“Semi-Automated Human Genome Annotation” / “Deep Autoencoder Neural Networks for Gene Ontology Annotation Predictions”

“Semi-Automated Human Genome Annotation” by Michael M. Hoffman (principal investigator at the Princess Margaret Cancer Centre) Abstract: Sequence census methods like ChIP-seq now produce an unprecedented amount of genome-anchored data. We have developed an integrative method to identify patterns from multiple experiments simultaneously while taking full advantage of high-resolution data, discovering joint patterns across different assay types. We apply this method to ENCODE chromatin data for multiple human cell types, including ChIP-seq data on covalent histone modifications and transcription factor binding, and DNase-seq and FAIRE-seq readouts of open chromatin. In an unsupervised fashion, we identify patterns associated with transcription start sites, gene ends, enhancers, CTCF elements, and repressed regions. The method yields a model which elucidates the relationship between assay observations and functional elements in the genome. This model identifies sequences likely to affect transcription, and we verify these predictions in laboratory experiments. We have made software and an integrative genome browser track freely available (http://pmgenomics.ca/hoffmanlab/proj/segway/ ). “Deep Autoencoder Neural Networks for Gene Ontology Annotation Predictions” by Davide Chicco (postdoctoral fellow at the Princess Margaret Cancer Centre) Abstract: The annotation of genomic information is a major challenge in biology and bioinformatics. Existing databases of known gene functions are incomplete and prone to errors, and the biomolecular experiments needed to improve these databases are slow and costly.
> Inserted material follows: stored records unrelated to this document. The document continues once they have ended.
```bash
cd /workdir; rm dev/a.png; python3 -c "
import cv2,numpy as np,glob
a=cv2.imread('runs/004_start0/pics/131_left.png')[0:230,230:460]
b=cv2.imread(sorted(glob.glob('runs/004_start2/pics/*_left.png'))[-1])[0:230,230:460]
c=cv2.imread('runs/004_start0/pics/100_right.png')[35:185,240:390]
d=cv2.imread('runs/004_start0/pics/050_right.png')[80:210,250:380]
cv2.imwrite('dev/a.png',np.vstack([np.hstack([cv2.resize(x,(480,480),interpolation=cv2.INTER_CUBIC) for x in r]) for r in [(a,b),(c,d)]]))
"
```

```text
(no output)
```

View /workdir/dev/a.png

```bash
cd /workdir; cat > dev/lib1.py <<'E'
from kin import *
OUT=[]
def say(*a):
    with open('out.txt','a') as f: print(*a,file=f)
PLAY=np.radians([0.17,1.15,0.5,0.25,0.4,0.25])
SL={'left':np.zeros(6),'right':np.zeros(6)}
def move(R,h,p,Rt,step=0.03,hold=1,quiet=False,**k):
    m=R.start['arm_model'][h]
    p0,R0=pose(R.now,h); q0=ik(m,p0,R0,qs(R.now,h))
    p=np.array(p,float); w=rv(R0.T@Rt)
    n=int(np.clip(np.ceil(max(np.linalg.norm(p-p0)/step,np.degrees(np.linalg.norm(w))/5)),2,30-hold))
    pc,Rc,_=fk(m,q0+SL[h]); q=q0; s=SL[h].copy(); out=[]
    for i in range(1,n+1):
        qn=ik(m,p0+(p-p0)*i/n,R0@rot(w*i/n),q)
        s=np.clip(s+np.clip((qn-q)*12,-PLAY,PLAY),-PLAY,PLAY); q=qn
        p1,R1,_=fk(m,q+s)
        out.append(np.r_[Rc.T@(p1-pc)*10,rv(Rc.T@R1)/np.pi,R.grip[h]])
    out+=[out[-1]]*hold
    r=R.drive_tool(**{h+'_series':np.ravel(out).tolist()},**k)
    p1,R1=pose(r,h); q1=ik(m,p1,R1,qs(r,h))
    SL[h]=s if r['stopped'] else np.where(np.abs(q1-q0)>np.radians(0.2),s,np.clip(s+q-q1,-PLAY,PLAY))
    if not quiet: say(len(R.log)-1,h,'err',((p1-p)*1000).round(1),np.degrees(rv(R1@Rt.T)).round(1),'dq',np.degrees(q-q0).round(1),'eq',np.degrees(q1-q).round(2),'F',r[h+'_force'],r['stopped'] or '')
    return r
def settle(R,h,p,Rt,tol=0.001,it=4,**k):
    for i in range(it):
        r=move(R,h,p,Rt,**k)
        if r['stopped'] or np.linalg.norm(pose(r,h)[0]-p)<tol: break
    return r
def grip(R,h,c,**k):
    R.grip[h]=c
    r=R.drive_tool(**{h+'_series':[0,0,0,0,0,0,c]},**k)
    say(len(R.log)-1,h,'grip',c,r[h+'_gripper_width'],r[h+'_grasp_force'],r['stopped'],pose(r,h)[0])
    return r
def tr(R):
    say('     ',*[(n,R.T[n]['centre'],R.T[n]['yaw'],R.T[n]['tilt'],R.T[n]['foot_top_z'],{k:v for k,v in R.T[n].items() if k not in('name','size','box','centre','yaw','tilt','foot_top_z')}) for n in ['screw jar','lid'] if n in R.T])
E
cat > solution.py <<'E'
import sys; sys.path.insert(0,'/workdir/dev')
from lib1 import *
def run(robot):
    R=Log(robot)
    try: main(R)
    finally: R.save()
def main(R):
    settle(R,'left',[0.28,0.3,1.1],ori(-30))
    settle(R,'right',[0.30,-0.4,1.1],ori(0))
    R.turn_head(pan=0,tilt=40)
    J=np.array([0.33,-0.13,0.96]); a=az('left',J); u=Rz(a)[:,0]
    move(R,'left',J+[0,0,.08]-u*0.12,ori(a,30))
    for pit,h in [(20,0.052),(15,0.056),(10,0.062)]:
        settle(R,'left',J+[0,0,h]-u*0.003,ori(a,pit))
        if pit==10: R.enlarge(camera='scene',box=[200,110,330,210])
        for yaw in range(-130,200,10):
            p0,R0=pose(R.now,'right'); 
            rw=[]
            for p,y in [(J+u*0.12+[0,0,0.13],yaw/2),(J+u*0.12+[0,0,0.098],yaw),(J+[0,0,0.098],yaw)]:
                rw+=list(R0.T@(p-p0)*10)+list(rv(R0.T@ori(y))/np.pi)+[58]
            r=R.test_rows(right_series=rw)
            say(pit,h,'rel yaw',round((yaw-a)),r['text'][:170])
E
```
While computational methods are not a substitute for experimental verification, they can help in two ways: algorithms can aid in the curation of gene annotations by automatically suggesting inaccuracies, and they can predict previously-unidentified gene functions, accelerating the rate of gene function discovery. In this work, we develop an algorithm that achieves both goals using deep autoencoder neural networks. With experiments on gene annotation data from the Gene Ontology project, we show that deep autoencoder networks achieve better performance than other standard machine learning methods, including the popular truncated singular value decomposition.